Petrucia Camelo

FESTEJO DE INVERNO

Petrucia Camelo 23 de maio de 2024

Correm sob a chuva vestígios da fauna. Aonde vão não se sabe, talvez em busca de abrigo, de sobrevivência registrados na memória herdada. No molhar do chão, liquens atapetam árvores, muros, pedras e calçadas. Instalam-se as chuvas, hospeda-se o inverno sobre verde esmeralda.

O tamborilar da chuva, ao cair não impede de ouvir-se a música dos passos a correrem desordenados, e o som do correr das águas na biqueira que faz a alegria da meninada. O clima frio muda o cardápio e, sobre a mesa, o vinho tinto acompanha o prato, o mesmo que é levado ao fogo, tomando-se quente. Tinha-se a ciência caseira de que no ventre uma nova vida vingava, assim se extrai dos relatos passados.

As chuvas catastróficas do inverno rigoroso descem feitas cortinas acinzentadas, e nos países onde há gelo, deixam o branco da neve por todos os lados, fazendo lembrar um fato histórico: o declínio das tropas de Napoleão Bonaparte; ou um fato mais simples a bola que desliza no campo molhado.

E mais ainda, as chuvas anualmente causam muitos estragos: chuvas caídas sobre as favelas de encostas que circulam as cidades, afrouxam a terra que desaba e logo noticiam-se os desastres e dias depois as providências tomadas, constantes do imediatismo, que posteriormente serão engavetadas. Os velhos e surrados cobertores contarão as histórias dos invernos passados.

Nos caminhos do interior, sob a chuva fina, caminham em filas indianas os nativos: crianças, velhos e mulheres jovens, vestidas com as cores vividas do arco-íris, cheirando a mate-verde, a água de cheiro comprada na feira. Com as sandálias nas mãos presas aos dedos, vão a casa da comadre, da rezadeira, sem faltar as idas aos festejos do inverno, rendendo homenagens a Santo Antonio, casamenteiro, a São João e a São Pedro. Vão pular fogueira, fazer adivinhação, saborear comidas típicas, dançar forró sob a latada ao som do reco-reco, zabumba, ganzá, sanfona e triângulo que faz a noite de encantamentos.

E numa cumplicidade que se espia sob as palhas da palhoça, segredos são engendrados, contados ao pé das orelhas, sob a aba do chapéu de palha, de couro molhado, impregnado de suor, misturando-se ao cheiro de aguardente e das baforadas dos cigarros de fumo de corda.

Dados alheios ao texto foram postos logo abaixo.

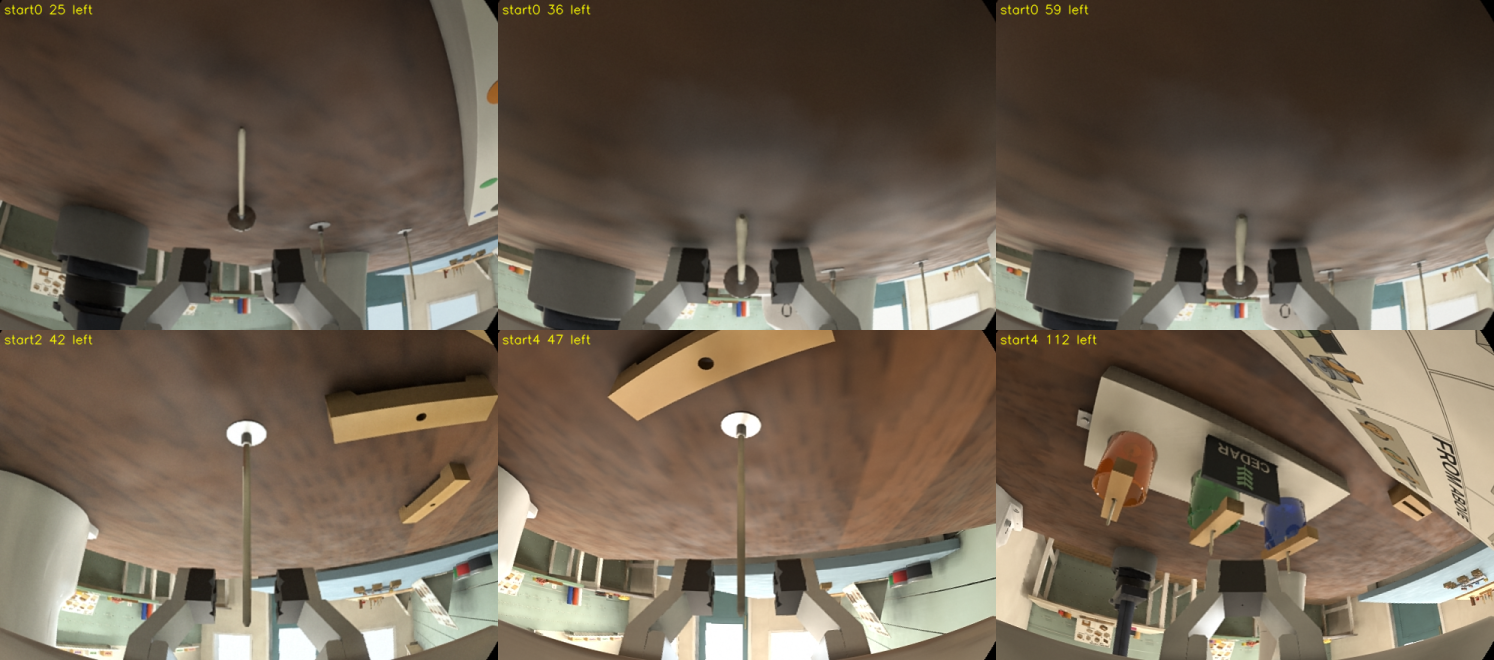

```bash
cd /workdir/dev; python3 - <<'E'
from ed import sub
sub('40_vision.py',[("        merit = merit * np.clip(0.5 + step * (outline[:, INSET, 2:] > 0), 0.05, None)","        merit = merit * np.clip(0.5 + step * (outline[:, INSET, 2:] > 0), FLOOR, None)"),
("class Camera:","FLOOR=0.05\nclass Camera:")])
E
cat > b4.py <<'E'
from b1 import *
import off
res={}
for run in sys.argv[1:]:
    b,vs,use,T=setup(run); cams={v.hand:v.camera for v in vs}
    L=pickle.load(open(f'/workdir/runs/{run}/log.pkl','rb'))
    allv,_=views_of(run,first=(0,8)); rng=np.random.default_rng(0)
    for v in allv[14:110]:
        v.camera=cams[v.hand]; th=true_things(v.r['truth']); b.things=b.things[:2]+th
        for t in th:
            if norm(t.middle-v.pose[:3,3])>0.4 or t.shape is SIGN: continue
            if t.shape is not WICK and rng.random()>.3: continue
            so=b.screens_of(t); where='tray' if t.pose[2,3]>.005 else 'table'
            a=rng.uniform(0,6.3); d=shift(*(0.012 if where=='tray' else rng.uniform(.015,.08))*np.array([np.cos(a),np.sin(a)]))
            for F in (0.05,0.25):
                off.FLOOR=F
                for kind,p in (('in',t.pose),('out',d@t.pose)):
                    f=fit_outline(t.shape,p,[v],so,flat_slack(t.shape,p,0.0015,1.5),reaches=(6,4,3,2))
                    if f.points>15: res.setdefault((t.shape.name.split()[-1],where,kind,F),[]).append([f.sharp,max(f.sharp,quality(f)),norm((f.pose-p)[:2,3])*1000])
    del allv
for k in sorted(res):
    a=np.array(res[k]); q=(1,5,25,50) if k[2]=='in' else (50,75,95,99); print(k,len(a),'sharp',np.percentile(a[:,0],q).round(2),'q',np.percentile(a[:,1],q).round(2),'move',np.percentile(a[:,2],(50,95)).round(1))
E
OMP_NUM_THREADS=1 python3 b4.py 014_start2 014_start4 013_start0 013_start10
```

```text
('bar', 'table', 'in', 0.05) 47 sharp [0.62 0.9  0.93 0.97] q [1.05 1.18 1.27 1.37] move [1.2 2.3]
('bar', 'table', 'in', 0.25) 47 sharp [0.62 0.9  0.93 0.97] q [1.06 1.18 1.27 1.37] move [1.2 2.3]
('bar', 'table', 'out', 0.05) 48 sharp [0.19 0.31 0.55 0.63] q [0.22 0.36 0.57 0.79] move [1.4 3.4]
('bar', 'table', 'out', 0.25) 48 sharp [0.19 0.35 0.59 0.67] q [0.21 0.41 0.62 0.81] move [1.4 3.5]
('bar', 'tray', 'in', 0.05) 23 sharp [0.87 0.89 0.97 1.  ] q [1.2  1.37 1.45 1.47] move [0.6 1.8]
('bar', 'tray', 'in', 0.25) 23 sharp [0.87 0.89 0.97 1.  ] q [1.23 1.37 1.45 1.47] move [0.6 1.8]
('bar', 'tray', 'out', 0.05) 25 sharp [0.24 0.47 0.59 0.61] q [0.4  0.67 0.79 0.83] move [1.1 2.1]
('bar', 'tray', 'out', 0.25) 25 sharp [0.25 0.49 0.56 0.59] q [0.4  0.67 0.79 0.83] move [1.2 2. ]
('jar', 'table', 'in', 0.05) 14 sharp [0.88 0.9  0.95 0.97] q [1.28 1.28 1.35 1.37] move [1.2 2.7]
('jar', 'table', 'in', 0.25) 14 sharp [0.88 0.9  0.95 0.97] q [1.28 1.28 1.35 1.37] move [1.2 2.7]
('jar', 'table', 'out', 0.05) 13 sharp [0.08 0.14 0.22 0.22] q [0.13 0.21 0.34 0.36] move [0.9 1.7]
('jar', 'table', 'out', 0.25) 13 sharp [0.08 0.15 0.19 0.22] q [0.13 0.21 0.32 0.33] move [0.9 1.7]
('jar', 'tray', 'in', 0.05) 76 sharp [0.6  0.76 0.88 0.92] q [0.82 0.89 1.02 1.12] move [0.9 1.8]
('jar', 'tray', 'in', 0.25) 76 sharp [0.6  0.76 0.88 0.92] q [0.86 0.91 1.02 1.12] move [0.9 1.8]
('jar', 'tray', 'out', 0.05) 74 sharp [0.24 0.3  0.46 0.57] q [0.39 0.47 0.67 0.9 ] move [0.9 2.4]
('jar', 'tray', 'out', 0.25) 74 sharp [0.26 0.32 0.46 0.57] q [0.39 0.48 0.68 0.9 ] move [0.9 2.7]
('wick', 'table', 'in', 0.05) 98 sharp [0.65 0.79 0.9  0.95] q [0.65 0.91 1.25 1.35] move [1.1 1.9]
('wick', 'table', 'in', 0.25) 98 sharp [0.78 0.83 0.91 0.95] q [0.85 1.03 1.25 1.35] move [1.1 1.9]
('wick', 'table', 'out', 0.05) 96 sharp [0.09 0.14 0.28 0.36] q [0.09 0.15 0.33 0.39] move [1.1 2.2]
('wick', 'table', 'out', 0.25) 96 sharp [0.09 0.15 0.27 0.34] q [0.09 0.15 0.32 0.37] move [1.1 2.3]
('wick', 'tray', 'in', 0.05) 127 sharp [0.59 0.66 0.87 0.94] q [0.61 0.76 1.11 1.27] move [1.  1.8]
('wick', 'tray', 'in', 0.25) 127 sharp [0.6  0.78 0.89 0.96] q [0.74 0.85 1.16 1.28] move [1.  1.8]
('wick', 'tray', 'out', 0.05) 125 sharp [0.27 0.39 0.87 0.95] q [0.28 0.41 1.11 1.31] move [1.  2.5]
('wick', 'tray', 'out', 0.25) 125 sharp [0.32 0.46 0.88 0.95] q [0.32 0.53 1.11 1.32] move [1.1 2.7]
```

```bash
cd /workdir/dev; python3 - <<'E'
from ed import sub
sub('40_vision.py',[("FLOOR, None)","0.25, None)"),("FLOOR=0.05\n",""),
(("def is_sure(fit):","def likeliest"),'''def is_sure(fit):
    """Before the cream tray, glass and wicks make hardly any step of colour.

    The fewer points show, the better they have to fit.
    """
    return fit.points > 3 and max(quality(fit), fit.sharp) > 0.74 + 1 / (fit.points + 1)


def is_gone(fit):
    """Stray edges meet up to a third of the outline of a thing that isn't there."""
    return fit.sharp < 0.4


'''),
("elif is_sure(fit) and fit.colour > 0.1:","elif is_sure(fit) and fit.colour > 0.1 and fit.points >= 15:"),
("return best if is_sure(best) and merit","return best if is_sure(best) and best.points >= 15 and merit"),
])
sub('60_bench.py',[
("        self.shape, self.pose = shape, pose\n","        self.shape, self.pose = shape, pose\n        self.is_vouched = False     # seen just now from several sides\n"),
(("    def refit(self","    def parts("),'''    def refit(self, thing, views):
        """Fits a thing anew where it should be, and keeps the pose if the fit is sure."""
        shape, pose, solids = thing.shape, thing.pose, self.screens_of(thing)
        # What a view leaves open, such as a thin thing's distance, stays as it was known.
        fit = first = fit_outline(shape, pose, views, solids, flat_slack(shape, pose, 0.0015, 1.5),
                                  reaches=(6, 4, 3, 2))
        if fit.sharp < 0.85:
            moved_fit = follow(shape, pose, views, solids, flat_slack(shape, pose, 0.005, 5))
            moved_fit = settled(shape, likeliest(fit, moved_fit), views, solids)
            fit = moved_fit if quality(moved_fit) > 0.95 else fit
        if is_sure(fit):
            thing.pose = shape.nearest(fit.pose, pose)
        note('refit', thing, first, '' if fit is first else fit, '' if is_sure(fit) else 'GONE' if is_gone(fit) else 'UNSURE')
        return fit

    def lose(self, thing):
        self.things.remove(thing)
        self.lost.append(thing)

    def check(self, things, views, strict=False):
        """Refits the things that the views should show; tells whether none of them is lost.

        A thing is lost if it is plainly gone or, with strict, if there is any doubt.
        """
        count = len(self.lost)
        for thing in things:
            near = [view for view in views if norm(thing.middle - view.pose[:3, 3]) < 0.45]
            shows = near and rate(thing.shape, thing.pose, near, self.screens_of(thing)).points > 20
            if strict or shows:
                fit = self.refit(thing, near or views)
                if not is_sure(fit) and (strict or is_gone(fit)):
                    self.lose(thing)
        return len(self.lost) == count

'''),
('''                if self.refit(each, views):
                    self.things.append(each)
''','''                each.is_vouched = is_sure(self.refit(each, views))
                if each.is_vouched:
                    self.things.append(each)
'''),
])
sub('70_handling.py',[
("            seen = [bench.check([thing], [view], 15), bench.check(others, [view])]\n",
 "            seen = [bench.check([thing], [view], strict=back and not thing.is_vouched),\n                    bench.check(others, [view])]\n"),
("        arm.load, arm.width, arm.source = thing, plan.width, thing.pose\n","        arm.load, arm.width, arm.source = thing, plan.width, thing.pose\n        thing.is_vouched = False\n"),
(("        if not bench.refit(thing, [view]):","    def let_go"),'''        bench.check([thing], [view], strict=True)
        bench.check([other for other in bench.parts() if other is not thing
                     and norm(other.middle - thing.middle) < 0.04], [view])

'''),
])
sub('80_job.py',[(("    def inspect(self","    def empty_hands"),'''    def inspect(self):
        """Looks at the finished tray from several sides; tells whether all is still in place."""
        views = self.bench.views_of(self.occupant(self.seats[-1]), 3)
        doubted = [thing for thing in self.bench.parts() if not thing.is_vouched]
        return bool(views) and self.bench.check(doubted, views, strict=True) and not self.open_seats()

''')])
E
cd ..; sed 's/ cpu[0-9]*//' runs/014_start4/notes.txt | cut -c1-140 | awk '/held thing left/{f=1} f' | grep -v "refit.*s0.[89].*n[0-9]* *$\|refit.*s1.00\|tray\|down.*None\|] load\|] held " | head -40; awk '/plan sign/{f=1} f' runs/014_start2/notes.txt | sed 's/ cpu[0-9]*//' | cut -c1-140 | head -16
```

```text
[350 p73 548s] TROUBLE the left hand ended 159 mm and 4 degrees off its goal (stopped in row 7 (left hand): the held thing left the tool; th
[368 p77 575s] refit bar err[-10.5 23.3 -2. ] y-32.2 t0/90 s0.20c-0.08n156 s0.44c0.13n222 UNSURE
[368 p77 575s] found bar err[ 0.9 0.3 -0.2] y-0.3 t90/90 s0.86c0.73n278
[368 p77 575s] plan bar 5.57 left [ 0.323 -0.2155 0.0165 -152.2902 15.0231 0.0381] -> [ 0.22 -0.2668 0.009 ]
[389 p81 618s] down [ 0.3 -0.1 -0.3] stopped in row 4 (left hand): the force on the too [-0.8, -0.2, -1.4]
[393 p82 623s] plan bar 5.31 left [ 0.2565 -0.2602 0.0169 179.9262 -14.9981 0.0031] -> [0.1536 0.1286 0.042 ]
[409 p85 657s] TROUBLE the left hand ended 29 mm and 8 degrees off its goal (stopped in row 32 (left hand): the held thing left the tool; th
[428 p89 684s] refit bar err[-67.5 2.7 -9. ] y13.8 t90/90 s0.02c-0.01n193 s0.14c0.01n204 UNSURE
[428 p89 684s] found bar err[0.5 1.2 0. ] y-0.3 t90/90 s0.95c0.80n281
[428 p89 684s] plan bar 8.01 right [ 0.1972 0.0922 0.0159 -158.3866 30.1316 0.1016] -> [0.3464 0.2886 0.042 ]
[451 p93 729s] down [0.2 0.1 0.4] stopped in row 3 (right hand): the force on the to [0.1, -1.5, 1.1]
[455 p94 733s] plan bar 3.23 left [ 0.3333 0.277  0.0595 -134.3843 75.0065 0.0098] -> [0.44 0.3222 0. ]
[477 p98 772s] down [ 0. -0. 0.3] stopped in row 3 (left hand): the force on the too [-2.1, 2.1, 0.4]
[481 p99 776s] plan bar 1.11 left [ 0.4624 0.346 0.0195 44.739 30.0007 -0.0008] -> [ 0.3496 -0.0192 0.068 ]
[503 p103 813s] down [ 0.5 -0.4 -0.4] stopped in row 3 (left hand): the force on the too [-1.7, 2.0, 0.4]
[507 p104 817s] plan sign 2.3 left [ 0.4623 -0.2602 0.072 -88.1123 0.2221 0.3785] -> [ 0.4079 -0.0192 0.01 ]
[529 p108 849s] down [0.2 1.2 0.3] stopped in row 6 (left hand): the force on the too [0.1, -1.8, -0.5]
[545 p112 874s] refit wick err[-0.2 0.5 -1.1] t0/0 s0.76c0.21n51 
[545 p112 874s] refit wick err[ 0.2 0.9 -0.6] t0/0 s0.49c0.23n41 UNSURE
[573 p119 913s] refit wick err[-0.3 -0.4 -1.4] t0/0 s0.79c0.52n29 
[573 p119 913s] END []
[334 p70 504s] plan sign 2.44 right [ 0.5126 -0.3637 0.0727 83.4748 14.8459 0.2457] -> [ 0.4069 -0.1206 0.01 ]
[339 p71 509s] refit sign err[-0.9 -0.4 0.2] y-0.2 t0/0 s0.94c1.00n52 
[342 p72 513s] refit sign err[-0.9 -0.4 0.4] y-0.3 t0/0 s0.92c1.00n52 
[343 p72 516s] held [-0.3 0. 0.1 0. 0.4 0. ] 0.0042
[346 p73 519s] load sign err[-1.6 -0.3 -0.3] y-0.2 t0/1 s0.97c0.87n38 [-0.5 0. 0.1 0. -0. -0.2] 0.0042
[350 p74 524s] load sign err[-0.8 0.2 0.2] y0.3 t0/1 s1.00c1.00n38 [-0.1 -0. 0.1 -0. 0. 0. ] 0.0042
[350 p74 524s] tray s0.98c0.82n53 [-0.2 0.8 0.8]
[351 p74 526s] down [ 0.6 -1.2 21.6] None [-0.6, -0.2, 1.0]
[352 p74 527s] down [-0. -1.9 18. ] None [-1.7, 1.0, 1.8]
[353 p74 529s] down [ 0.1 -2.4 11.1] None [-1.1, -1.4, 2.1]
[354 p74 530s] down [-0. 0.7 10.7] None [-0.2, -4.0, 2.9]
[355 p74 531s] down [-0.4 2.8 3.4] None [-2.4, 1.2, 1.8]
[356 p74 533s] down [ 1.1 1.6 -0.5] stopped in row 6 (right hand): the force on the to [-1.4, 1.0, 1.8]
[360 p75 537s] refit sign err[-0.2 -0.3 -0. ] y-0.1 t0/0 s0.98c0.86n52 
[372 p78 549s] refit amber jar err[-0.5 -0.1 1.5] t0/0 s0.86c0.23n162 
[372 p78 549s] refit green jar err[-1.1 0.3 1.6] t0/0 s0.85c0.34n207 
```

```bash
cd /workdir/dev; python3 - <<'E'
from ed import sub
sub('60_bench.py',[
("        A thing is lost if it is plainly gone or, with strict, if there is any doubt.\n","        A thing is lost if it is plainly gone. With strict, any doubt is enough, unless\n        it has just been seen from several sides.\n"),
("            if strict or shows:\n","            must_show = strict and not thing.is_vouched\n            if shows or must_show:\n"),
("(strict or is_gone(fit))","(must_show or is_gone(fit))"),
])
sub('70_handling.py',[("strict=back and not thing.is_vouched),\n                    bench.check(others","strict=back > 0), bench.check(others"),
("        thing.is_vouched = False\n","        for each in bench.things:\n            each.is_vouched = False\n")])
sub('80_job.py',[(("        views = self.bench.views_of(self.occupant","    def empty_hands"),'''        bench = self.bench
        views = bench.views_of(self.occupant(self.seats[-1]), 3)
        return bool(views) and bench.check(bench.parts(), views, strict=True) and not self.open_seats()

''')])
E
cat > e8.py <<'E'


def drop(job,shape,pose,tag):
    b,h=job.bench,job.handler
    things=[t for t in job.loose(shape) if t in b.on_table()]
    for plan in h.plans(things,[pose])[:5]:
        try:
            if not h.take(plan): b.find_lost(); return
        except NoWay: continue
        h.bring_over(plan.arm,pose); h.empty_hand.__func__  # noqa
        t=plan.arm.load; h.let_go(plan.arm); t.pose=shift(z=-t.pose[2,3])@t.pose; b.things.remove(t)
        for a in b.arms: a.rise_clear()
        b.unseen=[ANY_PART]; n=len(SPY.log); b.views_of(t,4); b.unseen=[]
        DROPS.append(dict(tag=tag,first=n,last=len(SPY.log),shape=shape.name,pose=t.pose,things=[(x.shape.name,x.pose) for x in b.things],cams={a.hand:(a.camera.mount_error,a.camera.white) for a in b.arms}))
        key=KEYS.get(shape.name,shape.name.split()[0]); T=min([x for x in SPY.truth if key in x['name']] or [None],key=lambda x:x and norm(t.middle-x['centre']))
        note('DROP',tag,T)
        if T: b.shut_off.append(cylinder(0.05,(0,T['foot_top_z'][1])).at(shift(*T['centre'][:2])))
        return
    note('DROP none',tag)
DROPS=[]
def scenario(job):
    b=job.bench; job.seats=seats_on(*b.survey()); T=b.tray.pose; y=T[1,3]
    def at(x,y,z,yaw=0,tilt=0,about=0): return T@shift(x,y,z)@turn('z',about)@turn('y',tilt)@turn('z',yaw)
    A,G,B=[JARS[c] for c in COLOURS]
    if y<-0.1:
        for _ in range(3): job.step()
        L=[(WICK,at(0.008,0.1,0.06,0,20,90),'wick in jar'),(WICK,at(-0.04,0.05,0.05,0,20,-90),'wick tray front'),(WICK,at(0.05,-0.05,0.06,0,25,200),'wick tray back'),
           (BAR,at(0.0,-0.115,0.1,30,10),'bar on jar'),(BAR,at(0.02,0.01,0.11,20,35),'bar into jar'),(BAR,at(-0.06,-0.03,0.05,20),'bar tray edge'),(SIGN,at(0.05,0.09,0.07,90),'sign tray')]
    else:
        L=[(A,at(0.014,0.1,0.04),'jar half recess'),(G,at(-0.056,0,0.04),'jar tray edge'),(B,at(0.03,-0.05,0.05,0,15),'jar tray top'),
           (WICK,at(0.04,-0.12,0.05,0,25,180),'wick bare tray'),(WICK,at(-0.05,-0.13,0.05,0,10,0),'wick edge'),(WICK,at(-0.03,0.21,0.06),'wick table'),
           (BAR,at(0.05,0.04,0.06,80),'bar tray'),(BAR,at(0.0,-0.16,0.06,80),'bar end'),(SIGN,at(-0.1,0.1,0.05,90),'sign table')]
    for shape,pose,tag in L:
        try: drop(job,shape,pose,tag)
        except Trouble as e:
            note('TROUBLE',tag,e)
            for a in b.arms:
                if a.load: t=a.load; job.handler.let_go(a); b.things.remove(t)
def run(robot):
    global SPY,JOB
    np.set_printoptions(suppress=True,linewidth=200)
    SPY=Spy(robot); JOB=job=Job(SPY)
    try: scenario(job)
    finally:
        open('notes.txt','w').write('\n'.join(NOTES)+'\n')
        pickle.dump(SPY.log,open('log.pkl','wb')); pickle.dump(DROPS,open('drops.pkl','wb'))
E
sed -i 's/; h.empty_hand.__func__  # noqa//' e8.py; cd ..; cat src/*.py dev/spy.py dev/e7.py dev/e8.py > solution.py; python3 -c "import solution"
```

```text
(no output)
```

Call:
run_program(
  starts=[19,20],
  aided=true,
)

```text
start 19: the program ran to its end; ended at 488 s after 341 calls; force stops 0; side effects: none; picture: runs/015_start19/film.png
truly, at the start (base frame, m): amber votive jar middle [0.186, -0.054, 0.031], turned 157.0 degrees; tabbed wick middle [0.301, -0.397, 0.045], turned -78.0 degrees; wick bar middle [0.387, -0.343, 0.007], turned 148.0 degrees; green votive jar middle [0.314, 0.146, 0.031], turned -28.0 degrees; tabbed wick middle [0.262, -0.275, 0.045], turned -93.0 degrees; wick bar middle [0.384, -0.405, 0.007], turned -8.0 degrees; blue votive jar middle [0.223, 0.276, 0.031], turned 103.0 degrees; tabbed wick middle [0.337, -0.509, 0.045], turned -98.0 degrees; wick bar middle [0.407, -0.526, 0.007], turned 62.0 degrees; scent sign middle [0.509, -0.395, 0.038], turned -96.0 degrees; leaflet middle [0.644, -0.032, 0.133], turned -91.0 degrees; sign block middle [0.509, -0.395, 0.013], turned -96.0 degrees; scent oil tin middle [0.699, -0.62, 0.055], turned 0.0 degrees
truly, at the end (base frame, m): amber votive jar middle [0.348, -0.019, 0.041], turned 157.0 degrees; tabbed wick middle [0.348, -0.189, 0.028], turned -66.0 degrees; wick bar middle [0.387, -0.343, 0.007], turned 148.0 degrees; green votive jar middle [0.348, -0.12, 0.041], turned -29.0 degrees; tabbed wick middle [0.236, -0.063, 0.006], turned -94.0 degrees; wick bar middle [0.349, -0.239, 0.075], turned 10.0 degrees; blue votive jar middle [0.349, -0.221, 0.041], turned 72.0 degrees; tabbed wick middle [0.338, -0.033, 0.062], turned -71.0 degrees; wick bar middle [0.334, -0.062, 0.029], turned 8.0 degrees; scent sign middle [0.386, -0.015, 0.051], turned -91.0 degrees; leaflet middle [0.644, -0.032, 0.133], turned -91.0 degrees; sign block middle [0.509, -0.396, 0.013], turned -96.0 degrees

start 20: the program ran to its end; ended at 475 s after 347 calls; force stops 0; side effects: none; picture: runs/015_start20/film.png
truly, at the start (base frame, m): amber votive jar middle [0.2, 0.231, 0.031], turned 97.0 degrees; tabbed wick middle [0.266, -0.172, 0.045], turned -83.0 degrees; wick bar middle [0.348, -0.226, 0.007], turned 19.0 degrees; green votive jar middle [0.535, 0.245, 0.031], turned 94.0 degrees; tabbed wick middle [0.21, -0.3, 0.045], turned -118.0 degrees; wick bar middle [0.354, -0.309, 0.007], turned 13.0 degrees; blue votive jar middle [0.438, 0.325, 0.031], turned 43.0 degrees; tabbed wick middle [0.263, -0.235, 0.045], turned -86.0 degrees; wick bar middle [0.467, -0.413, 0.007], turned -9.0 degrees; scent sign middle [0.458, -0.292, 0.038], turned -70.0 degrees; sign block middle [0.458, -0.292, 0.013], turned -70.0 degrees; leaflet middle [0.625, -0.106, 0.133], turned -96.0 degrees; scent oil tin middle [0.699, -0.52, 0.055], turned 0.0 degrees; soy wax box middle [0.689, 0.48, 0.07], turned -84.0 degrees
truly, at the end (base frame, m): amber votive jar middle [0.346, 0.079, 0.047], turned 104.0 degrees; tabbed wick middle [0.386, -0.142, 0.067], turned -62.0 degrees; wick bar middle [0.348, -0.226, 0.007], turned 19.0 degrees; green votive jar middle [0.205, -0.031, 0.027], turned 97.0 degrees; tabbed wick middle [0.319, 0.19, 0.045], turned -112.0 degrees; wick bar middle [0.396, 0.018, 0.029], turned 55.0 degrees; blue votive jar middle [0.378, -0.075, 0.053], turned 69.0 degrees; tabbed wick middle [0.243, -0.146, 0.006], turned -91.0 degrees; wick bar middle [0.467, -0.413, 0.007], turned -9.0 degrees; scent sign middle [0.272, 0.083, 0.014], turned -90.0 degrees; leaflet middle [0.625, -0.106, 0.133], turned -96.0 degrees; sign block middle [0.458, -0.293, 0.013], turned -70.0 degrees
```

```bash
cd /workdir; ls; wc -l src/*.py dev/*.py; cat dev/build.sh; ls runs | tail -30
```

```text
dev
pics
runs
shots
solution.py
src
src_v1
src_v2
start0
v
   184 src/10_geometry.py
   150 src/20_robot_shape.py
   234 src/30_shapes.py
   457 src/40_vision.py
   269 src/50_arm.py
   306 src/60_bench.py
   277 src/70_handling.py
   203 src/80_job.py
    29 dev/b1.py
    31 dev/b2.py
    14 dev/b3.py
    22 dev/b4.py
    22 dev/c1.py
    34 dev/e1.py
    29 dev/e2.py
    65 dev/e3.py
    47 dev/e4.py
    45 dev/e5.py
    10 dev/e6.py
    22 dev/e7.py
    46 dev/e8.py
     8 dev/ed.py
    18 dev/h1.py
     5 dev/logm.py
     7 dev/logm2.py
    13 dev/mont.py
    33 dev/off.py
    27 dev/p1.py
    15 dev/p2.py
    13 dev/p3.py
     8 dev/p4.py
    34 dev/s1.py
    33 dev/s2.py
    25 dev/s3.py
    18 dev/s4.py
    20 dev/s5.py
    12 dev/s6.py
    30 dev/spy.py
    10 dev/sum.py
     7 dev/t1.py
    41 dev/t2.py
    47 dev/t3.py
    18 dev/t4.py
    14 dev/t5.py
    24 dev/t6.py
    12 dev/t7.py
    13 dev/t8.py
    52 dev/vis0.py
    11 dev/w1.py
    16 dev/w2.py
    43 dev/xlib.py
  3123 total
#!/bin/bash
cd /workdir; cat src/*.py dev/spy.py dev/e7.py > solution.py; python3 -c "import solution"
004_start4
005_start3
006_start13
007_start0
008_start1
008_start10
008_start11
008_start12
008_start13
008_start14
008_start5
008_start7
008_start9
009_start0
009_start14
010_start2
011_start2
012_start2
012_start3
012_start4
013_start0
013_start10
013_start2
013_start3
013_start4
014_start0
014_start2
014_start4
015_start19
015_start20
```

Da cumeeira descem grossos cordões d’água sulcando a terra, e ouve-se de longe, dentro da noite chuvosa, o canto da corredeira desaguando num chuá de águas escorrendo, sugadas pelo sumidouro.

Debruça-se sobre a austera paisagem o olhar desconfiado e perscrutador do sertanejo, que somente se alegra com o cair das chuvas, que trazem à luz os anfíbios sobreviventes soterrados na lama endurecida, as sementes que eclodem de novas pastagens, a cor das raras flores silvestres, os açudes que sangram.

E cada folha torna-se um leito de rio cheio derramando em bicas a chuva que cai; cada árvore é uma fonte sonora, absorvendo a água em suas raízes e toda a terra respira como se tivesse tomado um bálsamo, sentindo um gosto, aplacado a dor.

Entre as estações do ano, o inverno tem a função de trazer ao presente a memória da natureza do passado. O inverno atua sobre a terra ressequida, como se fosse o oleiro moldando a argila, ou ainda um mestre, um provedor, promovendo as potencialidades do desenvolvimento da vida.